I hope you all know what carbicide is?! If not here's my definition .... EATING EVERY BAD CARB WITHIN REACH ......
My sundays used to be filled with sunday partying and 29 tequilas and 98 strawberry ciders, and now well i eat carbs ..... ok not every sunday, and not all carbs are bad for you, but i'm feeling really annoyed at myself for yesterdays boredom performance of Carbicide ......
I ate Couscous, 2 Croissants smothered in Jam and a quorn sausage sandwich ...... oh and a cookies and cream cupcake ..... FAT PERSON IS THAT YAAAAAOU?! haha it was yesterday!

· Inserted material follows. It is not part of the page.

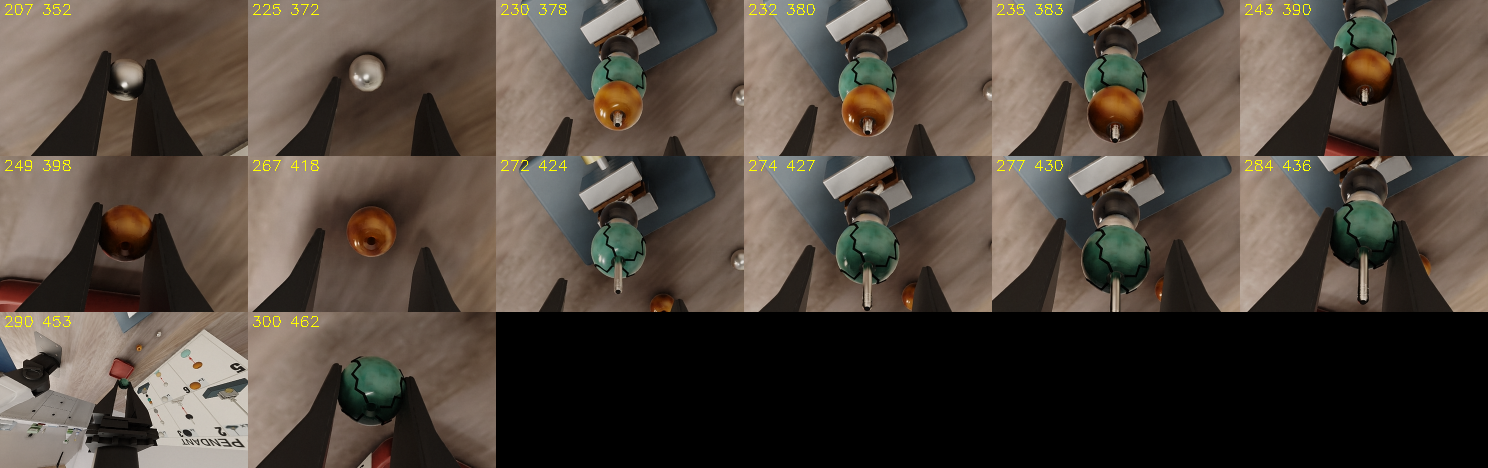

Now anyone who knows me or reads these pointlessish blogs of mine knows that i've been on a bit of a crusade this year trying to learn about food and make myself healthy in mind and body - which is slowly starting to work - my mind is defo healthier and i actually am early for work these days, still not quite there on the body - but rome wasn't built in a day ......... sorry i digress here i need to get back to the point i'm trying to make .......
So due to the fact i was scoffing all the bad carbs in the world, infact made me the worlds most lethargic person in the world yesterday, and today if i'm completely honest also, but when i woke up this morning i decided i wanted to wear my high waisted trousers to work, which on Friday i might add when i tried them on felt LOOSE actually felt tight around my michelin esque stomach ..... the result / consequence of Sunday Carbicide .... SO i then stand there decide to suffer it and wear them to work, on the promise to myself i'm going straight to the Gym after work to give myself a powerful cardio work out ......... (I'm laughing really loudly right now about this as that is the biggest joke of the day)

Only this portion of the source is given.